Who is using cloud computing?
Social Media is the most popular and often overlooked application of cloud computing. Facebook, LinkedIn, Twitter, and many other social networking sites use cloud computing. Social networking sites are designed to find people you already know or would like to know. Almost everyone uses cloud computing to some degree in this day and age. Even if all you use is Gmail you are using Cloud Computing. If you mean for serious business type work then data scientists and IT professionals.
Five reasons to use the cloud
- Data protection.
- Regulatory compliance and data residency requirements.

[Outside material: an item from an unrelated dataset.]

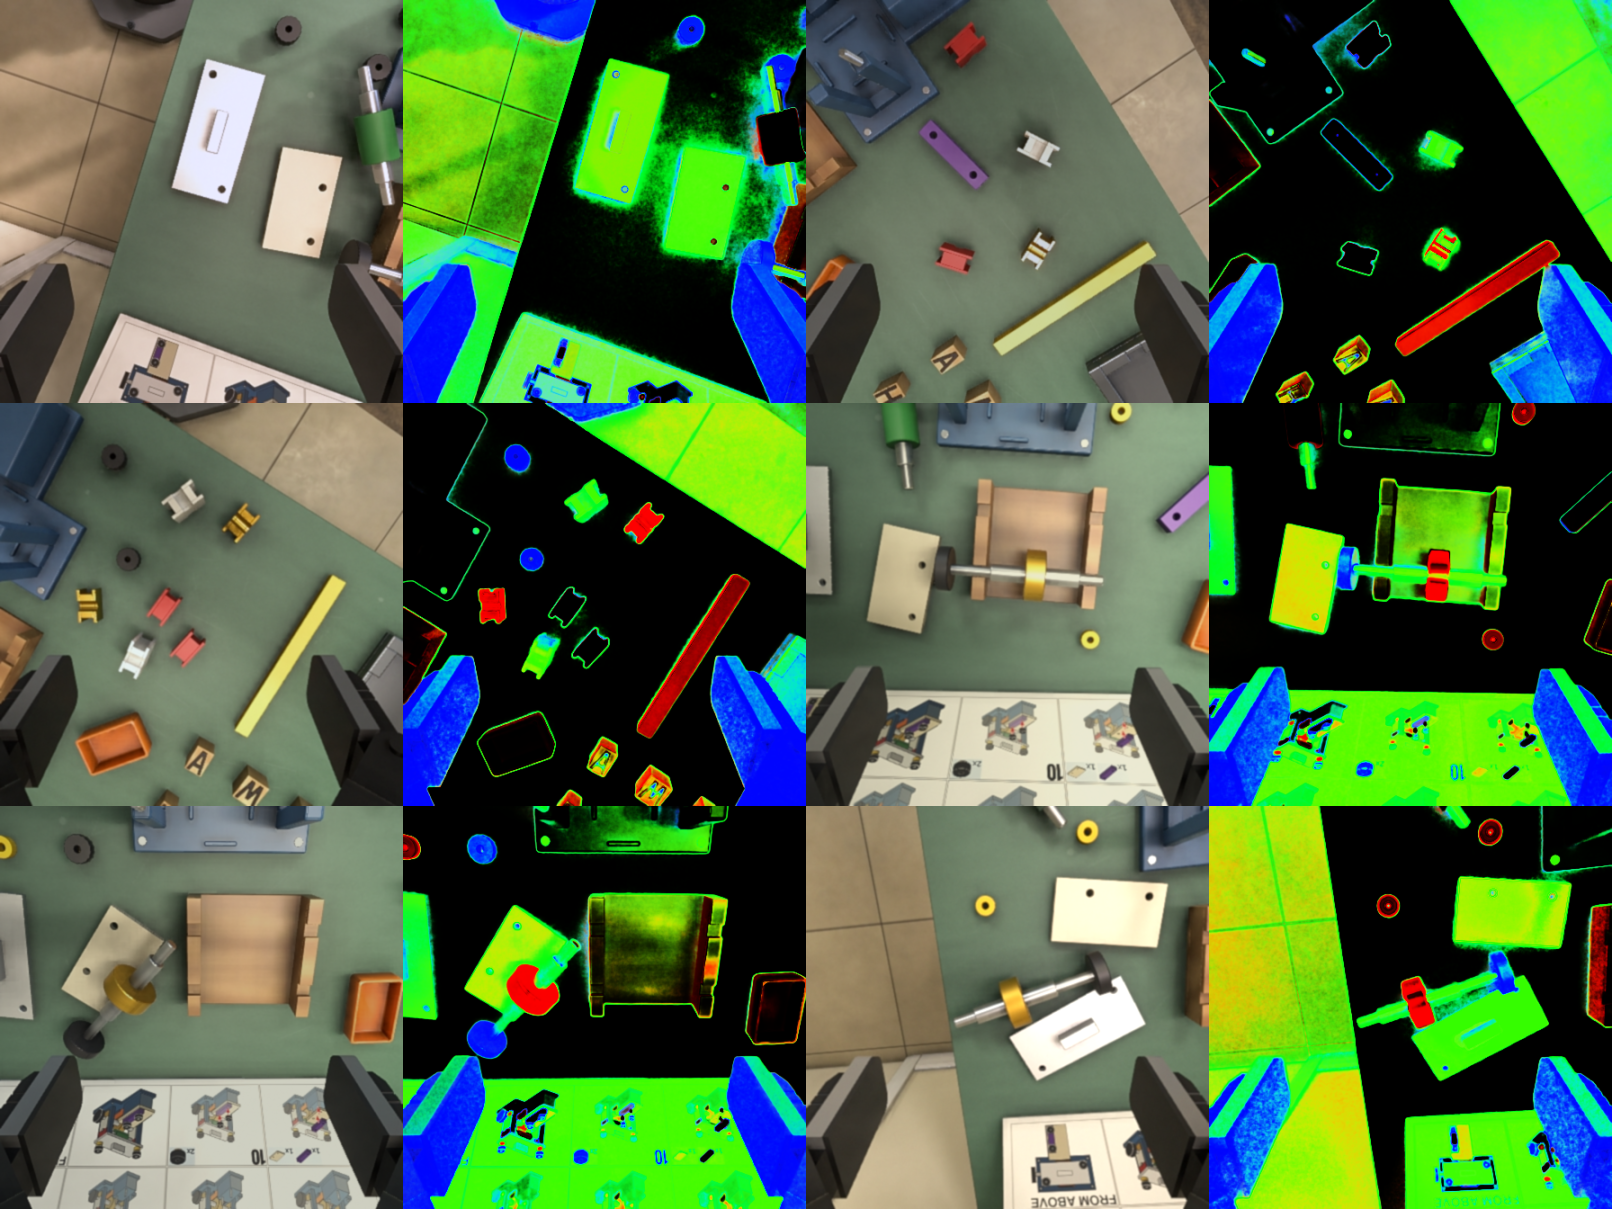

- Scalability and flexibility.
- Cost efficiencies.
What is AWS?
Amazon Web Services (AWS) is the world’s most comprehensive and broadly adopted cloud platform, offering over 175 fully featured services from data centers globally. Millions of customers — including the fastest-growing startups, largest enterprises, and leading government agencies — are using AWS to lower costs, become more agile, and innovate faster.
NASA ( National Aeronautics and Space Administration)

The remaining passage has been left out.